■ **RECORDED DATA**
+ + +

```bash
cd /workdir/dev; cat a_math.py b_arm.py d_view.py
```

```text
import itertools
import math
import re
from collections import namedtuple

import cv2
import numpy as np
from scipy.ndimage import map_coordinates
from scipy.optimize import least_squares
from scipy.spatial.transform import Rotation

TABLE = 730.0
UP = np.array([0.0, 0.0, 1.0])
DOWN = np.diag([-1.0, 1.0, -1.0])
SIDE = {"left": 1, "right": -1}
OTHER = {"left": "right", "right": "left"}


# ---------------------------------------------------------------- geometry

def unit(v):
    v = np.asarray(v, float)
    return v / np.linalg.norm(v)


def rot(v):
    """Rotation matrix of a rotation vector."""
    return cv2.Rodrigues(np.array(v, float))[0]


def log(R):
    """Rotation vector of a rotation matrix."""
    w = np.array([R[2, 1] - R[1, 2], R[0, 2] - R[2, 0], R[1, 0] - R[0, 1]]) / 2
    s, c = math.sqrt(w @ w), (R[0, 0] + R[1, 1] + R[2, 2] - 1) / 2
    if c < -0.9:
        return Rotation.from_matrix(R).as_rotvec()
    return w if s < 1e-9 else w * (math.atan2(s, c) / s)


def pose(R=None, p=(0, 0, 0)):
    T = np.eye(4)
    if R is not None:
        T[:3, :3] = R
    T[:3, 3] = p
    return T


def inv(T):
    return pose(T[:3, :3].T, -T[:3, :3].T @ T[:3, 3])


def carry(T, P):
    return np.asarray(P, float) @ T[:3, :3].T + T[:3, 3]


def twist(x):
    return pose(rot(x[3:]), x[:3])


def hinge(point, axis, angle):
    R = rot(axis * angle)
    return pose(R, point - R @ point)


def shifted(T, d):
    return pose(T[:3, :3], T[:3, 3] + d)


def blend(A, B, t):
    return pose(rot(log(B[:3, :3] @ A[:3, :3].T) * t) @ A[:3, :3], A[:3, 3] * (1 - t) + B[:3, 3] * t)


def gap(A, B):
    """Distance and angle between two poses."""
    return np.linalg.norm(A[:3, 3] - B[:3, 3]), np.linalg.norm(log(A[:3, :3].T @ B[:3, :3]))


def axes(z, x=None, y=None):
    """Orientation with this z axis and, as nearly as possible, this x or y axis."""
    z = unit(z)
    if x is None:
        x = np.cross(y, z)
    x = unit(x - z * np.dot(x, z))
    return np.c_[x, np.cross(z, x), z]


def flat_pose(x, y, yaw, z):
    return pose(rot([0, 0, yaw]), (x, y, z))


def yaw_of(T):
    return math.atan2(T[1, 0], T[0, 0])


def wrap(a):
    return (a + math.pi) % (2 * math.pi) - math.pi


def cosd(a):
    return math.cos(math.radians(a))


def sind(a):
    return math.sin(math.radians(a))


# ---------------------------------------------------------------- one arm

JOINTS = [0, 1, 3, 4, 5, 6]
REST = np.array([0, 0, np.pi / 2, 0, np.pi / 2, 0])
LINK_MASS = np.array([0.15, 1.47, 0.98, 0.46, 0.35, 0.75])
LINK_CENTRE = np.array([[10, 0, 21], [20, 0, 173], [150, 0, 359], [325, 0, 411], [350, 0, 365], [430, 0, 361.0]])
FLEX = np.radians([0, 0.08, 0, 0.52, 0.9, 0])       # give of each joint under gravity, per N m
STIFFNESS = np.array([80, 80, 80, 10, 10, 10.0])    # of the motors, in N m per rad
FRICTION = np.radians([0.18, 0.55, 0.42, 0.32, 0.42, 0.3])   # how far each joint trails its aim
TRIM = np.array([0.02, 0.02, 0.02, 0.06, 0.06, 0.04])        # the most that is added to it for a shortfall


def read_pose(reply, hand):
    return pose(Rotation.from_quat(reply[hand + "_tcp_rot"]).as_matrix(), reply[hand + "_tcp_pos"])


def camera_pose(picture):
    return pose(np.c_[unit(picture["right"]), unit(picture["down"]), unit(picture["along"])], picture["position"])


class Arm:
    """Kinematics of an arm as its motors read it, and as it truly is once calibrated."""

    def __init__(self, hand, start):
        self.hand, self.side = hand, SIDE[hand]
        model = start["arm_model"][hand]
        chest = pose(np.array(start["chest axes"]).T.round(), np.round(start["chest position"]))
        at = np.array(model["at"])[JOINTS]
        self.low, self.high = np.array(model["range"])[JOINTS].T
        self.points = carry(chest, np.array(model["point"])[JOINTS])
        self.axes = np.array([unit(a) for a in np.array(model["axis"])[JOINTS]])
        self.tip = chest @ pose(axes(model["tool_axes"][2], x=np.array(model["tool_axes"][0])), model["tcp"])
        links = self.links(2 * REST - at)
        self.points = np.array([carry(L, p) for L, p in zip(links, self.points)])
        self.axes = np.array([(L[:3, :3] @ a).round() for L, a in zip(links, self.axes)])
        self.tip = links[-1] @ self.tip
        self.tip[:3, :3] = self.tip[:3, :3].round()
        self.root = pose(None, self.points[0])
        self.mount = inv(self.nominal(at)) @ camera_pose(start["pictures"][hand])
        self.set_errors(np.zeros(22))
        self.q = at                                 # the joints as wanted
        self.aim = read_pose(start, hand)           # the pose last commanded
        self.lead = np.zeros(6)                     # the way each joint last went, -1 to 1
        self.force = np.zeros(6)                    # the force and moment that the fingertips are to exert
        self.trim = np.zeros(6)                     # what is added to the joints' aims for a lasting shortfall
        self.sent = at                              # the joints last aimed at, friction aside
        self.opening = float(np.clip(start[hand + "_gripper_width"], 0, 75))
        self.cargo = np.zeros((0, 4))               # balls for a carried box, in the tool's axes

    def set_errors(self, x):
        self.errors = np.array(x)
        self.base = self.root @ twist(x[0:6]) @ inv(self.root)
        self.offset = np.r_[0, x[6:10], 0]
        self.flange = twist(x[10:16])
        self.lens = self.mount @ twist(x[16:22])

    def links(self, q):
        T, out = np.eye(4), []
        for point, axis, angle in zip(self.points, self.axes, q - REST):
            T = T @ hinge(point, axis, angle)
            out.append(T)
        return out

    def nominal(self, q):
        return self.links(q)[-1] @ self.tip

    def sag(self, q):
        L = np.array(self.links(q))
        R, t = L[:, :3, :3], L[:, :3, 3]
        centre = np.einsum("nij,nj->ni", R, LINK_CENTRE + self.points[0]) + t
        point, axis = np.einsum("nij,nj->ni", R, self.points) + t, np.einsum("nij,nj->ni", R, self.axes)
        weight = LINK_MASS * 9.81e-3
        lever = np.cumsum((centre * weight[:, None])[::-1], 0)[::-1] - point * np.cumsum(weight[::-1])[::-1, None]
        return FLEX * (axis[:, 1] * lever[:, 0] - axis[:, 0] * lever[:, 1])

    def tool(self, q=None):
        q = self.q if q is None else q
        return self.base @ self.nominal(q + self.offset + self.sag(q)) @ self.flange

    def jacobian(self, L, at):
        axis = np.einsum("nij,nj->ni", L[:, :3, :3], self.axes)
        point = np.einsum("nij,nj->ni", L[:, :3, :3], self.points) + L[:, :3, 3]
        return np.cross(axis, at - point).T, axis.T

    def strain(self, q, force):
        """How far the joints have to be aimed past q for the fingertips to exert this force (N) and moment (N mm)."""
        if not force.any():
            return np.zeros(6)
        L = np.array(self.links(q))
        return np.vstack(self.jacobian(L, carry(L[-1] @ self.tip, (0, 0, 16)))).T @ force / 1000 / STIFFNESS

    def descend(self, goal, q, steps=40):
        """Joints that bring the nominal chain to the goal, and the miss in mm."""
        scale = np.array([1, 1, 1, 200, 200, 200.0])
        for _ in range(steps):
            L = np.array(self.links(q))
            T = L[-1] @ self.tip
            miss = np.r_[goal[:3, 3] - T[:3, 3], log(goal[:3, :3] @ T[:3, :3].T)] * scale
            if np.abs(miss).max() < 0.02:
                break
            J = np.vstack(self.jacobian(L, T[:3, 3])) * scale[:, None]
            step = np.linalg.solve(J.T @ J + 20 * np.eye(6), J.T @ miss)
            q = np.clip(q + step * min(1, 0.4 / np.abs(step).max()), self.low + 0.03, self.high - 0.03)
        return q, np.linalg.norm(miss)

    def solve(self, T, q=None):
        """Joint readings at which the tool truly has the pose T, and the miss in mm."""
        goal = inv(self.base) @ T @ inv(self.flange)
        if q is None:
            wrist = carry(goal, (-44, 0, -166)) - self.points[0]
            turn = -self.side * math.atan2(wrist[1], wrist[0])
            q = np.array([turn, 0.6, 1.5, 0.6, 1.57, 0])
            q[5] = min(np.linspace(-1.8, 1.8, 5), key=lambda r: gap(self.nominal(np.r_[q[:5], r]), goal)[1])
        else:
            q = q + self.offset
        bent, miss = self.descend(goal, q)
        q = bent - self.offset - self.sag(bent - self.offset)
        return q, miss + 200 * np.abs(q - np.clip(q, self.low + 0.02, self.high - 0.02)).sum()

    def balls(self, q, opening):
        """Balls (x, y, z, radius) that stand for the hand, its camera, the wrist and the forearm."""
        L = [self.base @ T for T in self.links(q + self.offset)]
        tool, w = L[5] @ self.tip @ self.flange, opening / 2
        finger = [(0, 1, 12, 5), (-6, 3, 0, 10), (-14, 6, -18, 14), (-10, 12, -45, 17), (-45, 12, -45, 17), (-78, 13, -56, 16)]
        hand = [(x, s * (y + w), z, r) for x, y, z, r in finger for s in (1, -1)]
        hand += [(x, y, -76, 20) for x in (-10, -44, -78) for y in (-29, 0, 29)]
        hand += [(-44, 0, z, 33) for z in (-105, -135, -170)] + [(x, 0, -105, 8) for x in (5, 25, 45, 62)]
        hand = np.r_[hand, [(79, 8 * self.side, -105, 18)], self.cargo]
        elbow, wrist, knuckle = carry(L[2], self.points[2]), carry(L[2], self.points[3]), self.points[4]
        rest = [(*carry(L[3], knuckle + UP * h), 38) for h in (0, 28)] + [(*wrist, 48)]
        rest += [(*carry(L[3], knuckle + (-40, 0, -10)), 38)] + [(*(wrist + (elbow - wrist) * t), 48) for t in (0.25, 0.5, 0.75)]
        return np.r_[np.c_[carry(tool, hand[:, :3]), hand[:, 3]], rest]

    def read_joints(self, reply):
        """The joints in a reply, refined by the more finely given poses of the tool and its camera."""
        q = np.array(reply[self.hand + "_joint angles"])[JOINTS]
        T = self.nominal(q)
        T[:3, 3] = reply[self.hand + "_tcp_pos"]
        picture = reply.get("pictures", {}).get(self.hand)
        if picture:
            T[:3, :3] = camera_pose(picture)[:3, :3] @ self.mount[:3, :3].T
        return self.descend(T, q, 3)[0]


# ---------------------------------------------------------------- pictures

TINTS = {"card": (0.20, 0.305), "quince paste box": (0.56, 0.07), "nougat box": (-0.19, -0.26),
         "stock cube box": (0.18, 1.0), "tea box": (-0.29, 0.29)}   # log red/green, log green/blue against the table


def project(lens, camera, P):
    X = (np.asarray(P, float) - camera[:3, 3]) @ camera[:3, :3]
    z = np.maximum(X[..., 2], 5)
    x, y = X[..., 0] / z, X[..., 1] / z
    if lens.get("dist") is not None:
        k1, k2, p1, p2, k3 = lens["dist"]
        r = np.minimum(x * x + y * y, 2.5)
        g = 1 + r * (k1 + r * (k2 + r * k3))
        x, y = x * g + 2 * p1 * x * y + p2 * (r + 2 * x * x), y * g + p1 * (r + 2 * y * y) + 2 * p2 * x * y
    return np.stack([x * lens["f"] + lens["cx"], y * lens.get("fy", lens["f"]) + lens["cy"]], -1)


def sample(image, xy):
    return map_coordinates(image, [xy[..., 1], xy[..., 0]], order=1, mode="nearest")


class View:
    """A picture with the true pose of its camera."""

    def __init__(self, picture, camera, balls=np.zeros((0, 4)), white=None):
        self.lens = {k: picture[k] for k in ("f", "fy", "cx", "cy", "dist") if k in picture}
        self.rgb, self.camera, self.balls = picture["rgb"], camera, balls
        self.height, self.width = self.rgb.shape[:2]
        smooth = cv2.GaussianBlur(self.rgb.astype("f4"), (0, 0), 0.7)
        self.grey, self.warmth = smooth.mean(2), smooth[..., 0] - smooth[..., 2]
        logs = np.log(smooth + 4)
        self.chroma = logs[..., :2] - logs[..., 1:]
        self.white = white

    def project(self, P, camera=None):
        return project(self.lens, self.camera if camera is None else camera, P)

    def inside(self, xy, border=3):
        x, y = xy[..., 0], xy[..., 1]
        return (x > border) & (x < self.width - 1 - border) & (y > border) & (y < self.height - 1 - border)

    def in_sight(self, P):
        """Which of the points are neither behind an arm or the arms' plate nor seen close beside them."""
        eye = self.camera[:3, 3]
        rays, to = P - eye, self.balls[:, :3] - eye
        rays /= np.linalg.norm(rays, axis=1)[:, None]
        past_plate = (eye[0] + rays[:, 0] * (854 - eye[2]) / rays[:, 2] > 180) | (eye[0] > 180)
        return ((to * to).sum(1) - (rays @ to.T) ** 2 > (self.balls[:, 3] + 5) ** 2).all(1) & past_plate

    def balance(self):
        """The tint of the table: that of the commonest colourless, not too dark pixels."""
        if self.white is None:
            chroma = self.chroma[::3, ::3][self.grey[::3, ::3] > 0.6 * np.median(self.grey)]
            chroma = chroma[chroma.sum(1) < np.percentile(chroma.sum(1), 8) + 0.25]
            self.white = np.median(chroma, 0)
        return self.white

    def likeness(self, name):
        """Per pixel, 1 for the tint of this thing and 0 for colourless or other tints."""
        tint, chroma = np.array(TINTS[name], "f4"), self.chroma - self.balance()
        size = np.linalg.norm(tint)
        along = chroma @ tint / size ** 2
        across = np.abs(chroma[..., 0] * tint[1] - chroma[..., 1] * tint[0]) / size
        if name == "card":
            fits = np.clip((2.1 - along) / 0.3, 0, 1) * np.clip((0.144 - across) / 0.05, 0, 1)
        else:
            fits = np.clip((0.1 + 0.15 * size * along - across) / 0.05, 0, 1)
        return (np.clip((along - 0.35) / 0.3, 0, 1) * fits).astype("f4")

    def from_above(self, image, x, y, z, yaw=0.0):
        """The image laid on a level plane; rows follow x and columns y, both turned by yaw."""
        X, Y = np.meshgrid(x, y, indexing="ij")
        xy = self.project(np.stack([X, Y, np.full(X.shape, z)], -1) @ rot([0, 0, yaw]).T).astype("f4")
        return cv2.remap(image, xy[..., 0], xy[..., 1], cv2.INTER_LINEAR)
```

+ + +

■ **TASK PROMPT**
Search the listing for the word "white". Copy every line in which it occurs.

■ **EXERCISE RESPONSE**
    def __init__(self, picture, camera, balls=np.zeros((0, 4)), white=None):
        self.white = white
        if self.white is None:
            self.white = np.median(chroma, 0)
        return self.white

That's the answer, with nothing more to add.